A private model for the Chinese bus industry, a leading Baima leader with long-term investment value: Yutong Bus is a private benchmark in the Chinese bus industry. After more than 60 years of self-innovation, it has a rich corporate culture and brand heritage. The company continues to focus on R&D and innovation, forward-looking layout of new energy sources and international markets, and actively seizing low-carbon development opportunities for global public travel. The company has always attached importance to shareholder returns and is committed to establishing a long-term stable dividend mechanism. Since its listing, it has accumulated cash dividends of 23.8 billion yuan, with a dividend rate of 75%, showing strong long-term investment value attributes.
Going overseas has begun a new growth cycle, and there is plenty of room for new energy growth: China's annual demand for buses exceeds 0.4 million vehicles, of which large and medium buses account for more than 30%. Large and Chinese customers account for nearly 40% of exports, and it has become one of the main sources of demand. Overseas demand is around 0.25 million vehicles, developed regions are stable, developing regions continue to expand, and new energy sources bring structural growth opportunities. In the past, China's share of overseas markets was about 10%, and the share of new energy sources exceeded 40%. In recent years, with the surge in demand for new energy sources, China's overall overseas market share has increased to 14%. It is expected to continue to grow in the future, unleashing export potential. The average export price of new energy buses is nearly three times that of traditional fuel vehicles, and exports are expected to continue the sharp rise in volume and price.
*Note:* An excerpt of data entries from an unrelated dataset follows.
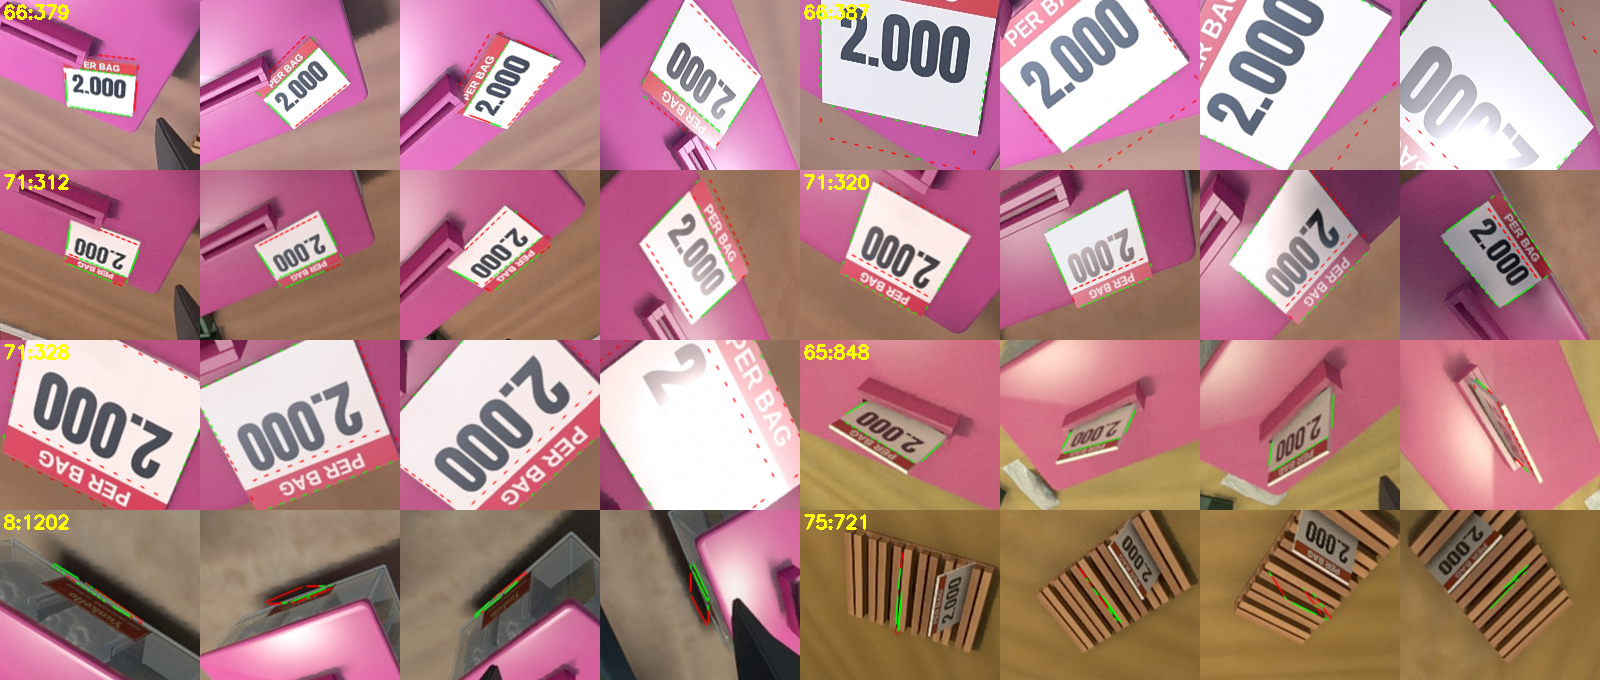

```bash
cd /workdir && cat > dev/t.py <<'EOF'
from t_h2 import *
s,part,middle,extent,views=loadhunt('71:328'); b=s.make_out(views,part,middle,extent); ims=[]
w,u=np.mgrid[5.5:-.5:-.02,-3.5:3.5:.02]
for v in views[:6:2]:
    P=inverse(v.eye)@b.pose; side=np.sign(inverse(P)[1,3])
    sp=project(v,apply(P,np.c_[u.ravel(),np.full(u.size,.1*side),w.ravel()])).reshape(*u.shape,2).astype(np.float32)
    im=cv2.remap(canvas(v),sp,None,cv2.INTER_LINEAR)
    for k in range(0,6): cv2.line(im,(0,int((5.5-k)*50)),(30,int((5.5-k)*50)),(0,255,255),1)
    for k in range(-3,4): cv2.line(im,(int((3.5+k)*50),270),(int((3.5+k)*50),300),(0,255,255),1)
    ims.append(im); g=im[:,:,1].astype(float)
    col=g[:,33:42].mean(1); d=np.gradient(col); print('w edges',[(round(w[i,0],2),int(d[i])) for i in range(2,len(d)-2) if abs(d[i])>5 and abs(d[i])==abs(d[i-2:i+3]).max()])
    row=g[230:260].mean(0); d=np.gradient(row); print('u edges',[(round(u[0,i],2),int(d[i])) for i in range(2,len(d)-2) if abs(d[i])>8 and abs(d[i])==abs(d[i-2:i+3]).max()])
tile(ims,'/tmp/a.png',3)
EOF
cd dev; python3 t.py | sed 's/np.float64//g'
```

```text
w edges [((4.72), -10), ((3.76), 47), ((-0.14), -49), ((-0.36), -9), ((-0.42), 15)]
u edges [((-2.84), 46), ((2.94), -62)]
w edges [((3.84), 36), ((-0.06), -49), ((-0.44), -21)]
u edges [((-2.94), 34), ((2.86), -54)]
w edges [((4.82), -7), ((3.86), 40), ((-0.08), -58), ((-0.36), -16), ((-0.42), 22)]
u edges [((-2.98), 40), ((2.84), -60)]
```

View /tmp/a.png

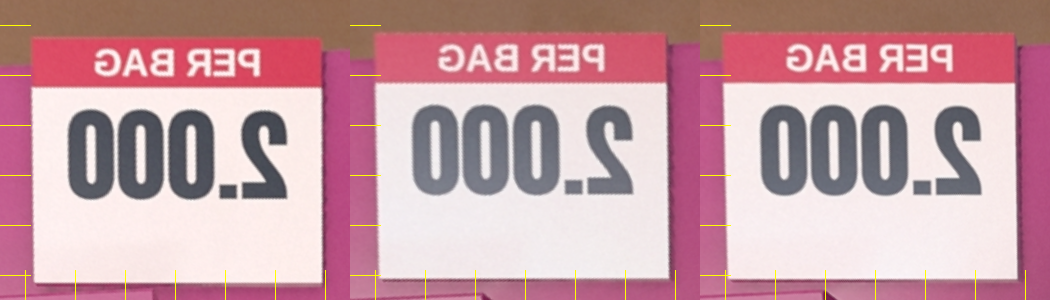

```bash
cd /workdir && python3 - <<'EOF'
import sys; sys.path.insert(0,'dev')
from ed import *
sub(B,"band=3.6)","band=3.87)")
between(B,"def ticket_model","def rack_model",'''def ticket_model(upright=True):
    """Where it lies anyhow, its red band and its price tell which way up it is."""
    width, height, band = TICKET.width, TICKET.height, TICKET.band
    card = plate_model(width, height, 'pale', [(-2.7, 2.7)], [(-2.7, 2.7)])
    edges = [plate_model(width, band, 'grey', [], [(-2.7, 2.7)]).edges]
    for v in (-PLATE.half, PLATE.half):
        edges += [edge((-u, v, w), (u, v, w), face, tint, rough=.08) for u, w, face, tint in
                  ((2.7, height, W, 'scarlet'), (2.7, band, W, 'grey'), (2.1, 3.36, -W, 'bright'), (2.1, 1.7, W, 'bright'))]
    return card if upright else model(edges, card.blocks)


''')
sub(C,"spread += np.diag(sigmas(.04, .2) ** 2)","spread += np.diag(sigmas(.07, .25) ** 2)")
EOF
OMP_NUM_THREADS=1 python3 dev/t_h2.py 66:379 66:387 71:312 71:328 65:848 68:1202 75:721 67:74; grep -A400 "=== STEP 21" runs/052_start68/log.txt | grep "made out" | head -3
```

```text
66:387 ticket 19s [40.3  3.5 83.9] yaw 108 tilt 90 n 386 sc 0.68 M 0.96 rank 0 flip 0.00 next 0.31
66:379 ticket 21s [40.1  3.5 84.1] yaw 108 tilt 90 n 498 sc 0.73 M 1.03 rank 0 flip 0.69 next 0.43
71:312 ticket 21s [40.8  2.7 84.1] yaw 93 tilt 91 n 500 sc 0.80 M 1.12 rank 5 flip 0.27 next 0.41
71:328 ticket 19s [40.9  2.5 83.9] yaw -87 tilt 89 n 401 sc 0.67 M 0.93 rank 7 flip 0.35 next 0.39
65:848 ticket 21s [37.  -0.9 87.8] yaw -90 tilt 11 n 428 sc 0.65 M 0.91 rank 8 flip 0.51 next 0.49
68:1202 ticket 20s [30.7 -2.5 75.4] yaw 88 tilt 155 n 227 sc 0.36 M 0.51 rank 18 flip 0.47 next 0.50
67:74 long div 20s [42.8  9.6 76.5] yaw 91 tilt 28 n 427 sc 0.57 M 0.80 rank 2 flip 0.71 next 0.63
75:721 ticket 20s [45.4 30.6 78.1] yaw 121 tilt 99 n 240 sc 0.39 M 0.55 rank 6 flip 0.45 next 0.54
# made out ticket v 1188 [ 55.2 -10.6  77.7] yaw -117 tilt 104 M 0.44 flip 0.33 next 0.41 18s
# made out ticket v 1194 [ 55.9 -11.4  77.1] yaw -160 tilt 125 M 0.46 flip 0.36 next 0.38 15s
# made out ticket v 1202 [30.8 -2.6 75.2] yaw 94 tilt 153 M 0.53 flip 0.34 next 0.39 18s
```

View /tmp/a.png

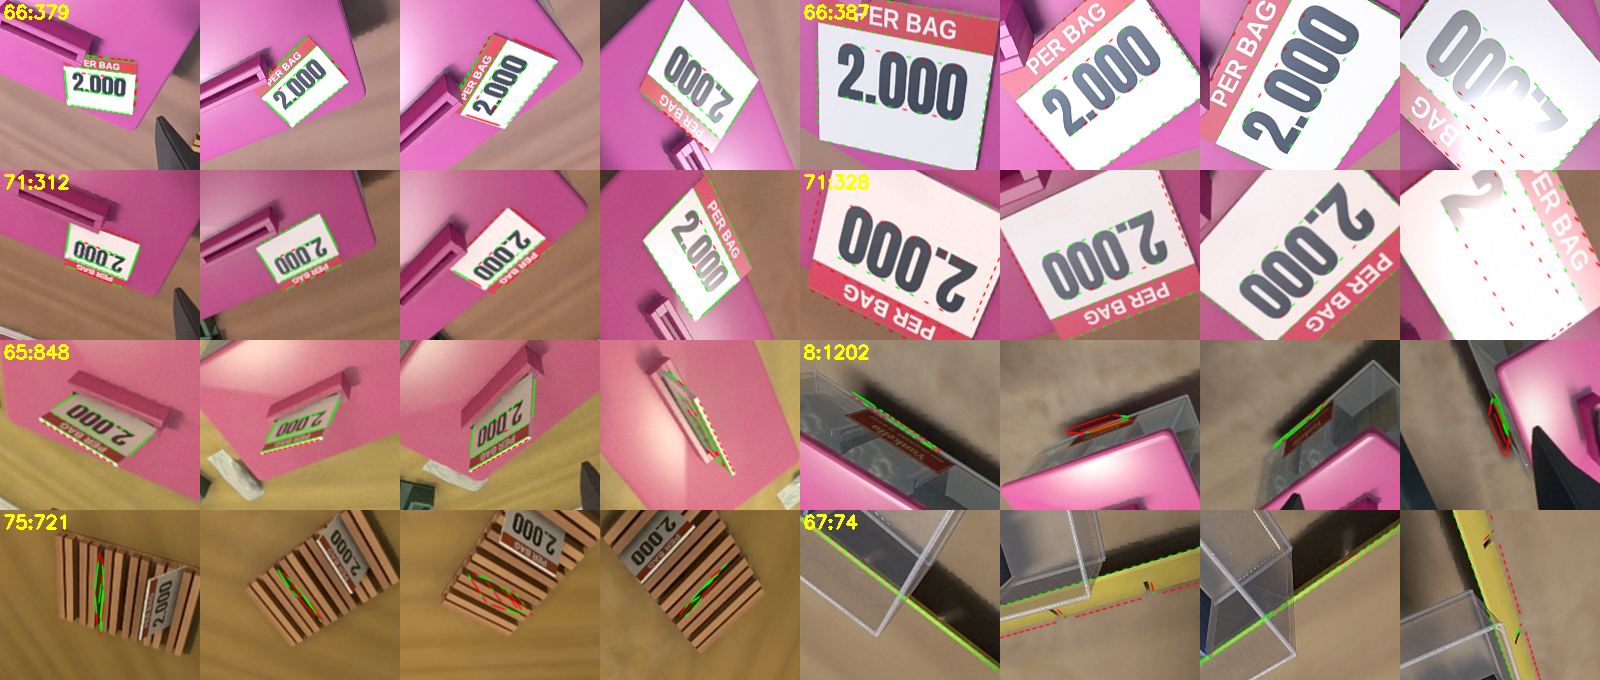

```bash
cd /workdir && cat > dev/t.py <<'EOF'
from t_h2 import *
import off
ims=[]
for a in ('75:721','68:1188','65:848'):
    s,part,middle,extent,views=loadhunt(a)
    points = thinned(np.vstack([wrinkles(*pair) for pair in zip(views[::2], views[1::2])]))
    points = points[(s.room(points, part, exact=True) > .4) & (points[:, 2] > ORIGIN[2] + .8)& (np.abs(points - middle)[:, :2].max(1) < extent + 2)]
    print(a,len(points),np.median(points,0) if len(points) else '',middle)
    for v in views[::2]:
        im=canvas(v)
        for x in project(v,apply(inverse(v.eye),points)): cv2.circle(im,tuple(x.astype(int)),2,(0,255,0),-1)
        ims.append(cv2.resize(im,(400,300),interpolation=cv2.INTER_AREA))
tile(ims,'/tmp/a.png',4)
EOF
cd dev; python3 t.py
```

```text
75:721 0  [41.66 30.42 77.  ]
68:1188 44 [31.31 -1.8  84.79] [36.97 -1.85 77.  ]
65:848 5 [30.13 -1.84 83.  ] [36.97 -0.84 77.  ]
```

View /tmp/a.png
The market share remains absolutely leading, and the quadruple advantage has built a deep moat: the company is significantly ahead in terms of market share, domestic passenger car share exceeds 50%, exports exceed 20%, new energy export share continues to increase, and Europe's contribution is increasing effectively. We believe that the company's competitive advantage mainly comes from: 1) leading sales team size and accelerated expansion of overseas channels; 2) high R&D investment, full market segmentation, and continuous brand upgrading; 3) accelerated depreciation of fixed assets, gradual inflection point of expenses, overall industry chain layout, superposition in Henan, with significant advantages in manpower and transportation costs; 4) In the past, many equity incentives are closely tied to the interests of the company, and the high proportion of dividends is expected to continue.
The year-end catalyst is approaching, the growth logic is clear, and high dividends increase allocation appeal: In the short term, domestic trade-in policies promote the release of demand for new energy buses, and new energy export orders continue to be strong. Export performance is expected to be good at the end of the year, and the share of new energy is expected to increase significantly in the fourth quarter. In the medium to long term, domestic structural optimization and high-end technology continue to advance, and there is plenty of room for overseas new energy growth. As the world's leading new energy bus company, the company is expected to fully enjoy the dividends of the industry. Against the backdrop of increased profits and low capital expenditure, high dividends are expected to continue. The current dividend rate exceeds 8.0%, which is the target of scarce dividends.
Profit forecast: In 2024-2026, the company is expected to achieve revenue of 33.94, 39.58, 44.04 billion yuan, and net profit of 3.43, 4.19, and 4.77 billion yuan to mother, maintaining the “recommended” rating.
Risk warning: Increased industry competition; fluctuating raw material prices; risk of trade barriers such as tariffs.